Time and effort are needed if children are to understand that you say what you mean and you mean what you say. Otherwise, the kids will see and be wounded by your incongruity. I think that's what is meant when parents are urged to be consistent.

For example, an attorney-mother didn't go to some of the parent/kids' sessions at the school because she was "too busy earning the tuition". A father signed a contract with the school, promising to vacation with his son for two days, which he dutifully did. But he also vacationed with his car and cell phone, talking to others and ignoring his son during most of the visit.

There are strategies you can use to stay connected to your kids while still insisting on responsibility: humor, distraction, affection - as in "I love you too much to let you get away with this," making it clear that there will be appropriate consequences for bad behavior. I coach parents to use interventions that work. But, and it happens to all of us, sometimes you're sick or tired, or sick and tired. Other times it's not your fault. There's a biological problem, the gene pool, peer pressure, other adults who were too cruel and you didn't know...

It can seem easier to just give in to our kids, especially if you are the primary caretaker who does most of the discipline while your spouse gets away with being the good guy, or if you are a single parent. Believe me, it's not easier. If you cave in when they are little it will not be easier when they are big.

As those darling babies grow into adolescents they have a way of getting back at the Disciplinarian: "You don't trust me!" "I hate you!" "You're a nag ... a spy ... a cop!" Maybe, but you are also a parent. You are setting standards of behavior. If you let your kids kick over boundaries at home you are teaching them how to misbehave in society. Not a good idea. Society wants commitments kept, assignments done and laws obeyed, employees who are responsible. When our kids do not respect Society's boundaries they are at risk for heartrending consequences.
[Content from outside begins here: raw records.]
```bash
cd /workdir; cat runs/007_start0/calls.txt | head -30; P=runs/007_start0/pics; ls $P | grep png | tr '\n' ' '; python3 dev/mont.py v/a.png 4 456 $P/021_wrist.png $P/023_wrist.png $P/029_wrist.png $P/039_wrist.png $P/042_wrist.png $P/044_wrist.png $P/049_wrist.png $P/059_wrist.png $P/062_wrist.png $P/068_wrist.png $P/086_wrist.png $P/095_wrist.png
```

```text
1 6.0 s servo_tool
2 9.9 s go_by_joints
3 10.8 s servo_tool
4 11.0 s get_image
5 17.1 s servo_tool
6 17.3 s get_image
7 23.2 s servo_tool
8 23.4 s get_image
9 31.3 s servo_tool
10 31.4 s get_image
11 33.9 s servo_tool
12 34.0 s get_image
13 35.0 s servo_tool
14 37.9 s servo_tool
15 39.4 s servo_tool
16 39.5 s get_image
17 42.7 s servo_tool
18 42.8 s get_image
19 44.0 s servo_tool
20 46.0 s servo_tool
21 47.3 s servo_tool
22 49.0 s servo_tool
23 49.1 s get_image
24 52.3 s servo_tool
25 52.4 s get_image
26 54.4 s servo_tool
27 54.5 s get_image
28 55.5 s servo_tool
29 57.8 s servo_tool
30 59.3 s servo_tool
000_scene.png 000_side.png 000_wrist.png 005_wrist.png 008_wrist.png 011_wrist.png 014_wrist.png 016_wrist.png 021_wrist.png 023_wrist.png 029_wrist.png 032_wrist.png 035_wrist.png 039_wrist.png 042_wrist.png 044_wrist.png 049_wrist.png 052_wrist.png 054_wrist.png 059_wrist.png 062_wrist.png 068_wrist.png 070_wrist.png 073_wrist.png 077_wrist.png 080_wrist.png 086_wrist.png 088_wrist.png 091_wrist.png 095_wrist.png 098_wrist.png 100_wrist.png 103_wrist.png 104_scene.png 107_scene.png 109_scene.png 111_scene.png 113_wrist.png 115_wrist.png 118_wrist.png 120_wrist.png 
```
In sum: A judge is speaking to the parents of fourteen year old Melissa. Mercifully, she is not present. "You did not love your daughter enough to say 'No!' when she lived with you. Now I, who do not love her at all, will sentence her to three years in juvenile hall. She will be on probation for another three, after that. I wish I were sentencing you but it is she who will be locked away from family and friends, all because you thought parenting is a popularity contest."